Though few analysts expect to see the sort of golden rise that accompanied the 2011 debt ceiling drama, gold jumped to $1,354 on Sunday – the highest since September 20 – before settling in at just over $1,340.
There are at present two deadlines looming: October 1 and October 17.
Last week House Republicans said they would not agree to continue funding the government unless implementation of the Affordable Care Act (“Obamacare”) was delayed by a year.

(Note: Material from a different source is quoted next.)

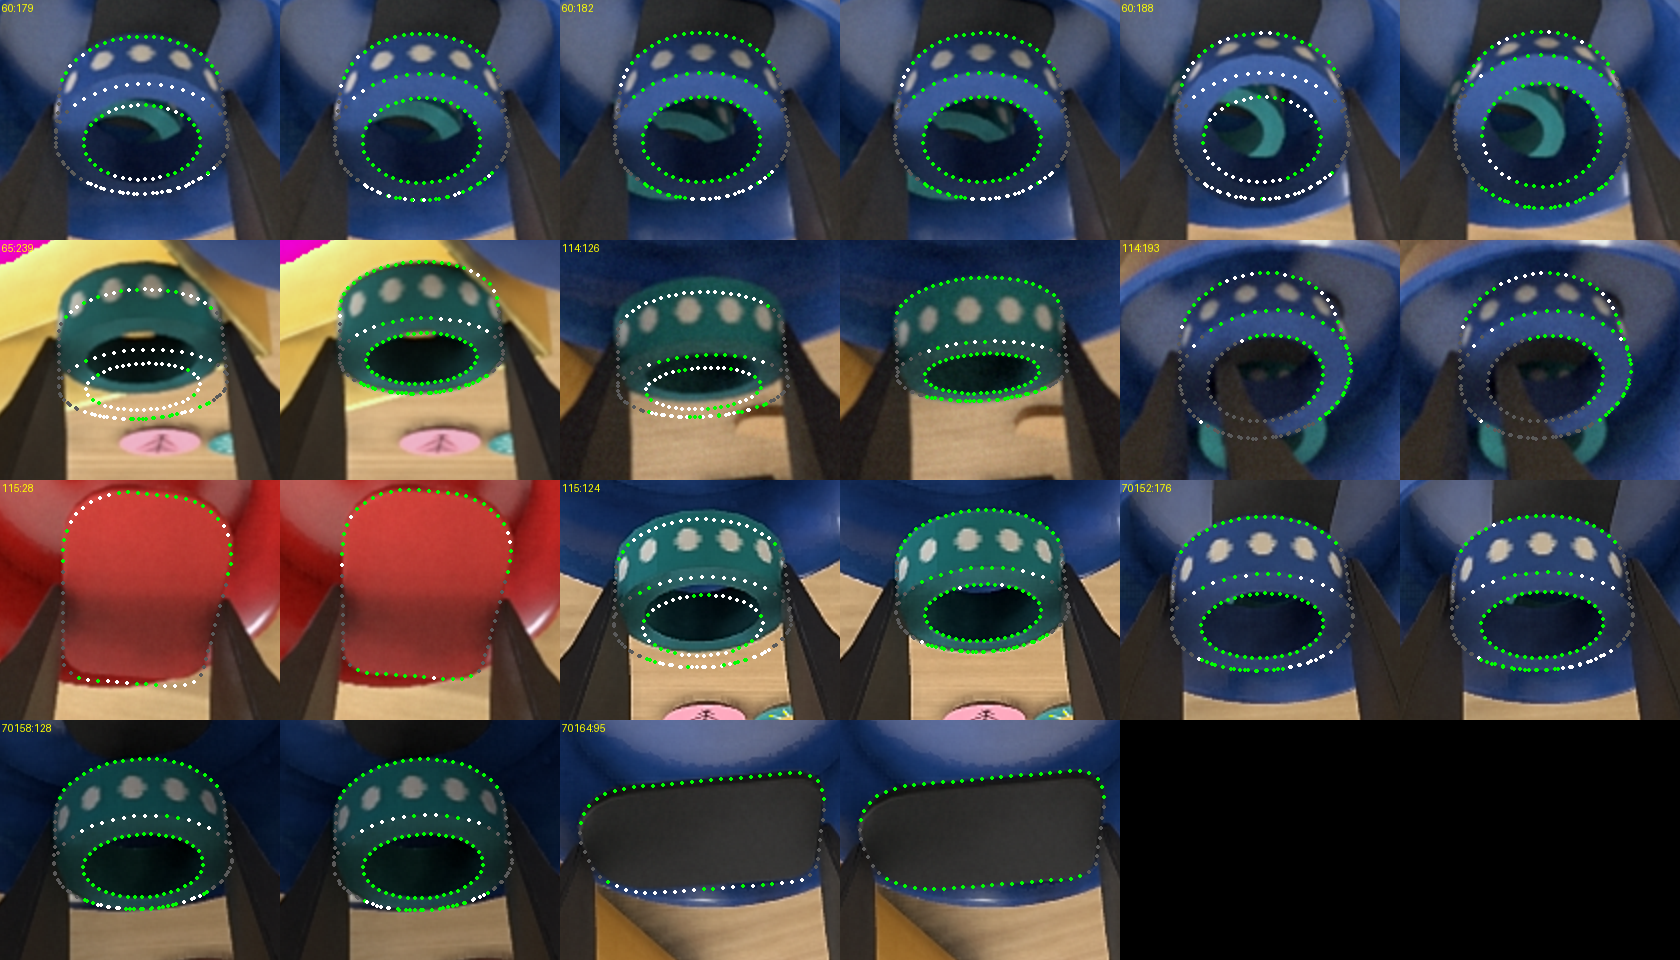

The Democratic-led Senate is expected to decisively reject the proposal.
Barring capitulation on either side of the aisle before October 1, many of the government’s nonessential services will be shut down.
And whether or not a last-minute deal is reached before Tuesday, lawmakers from both parties must then turn their attention to the October 17 deadline, which, if breached, would cause the United States to default on its debt obligations.
On Sunday a New York Times Op-Ed implored the president to ignore the debt ceiling if necessary, pointing out that one way or another, unless a deal is brokered, he’s going to have to break the law.
“The Constitution requires the president to spend what Congress has instructed him to spend, to raise only those taxes Congress has authorized him to impose and to borrow no more than Congress authorizes.”
“If President Obama spends what the law orders him to spend and collects the taxes Congress has authorized him to collect, then he must borrow more than Congress has authorized him to borrow. If the debt ceiling is not raised, he will have to violate one of these constitutional imperatives.”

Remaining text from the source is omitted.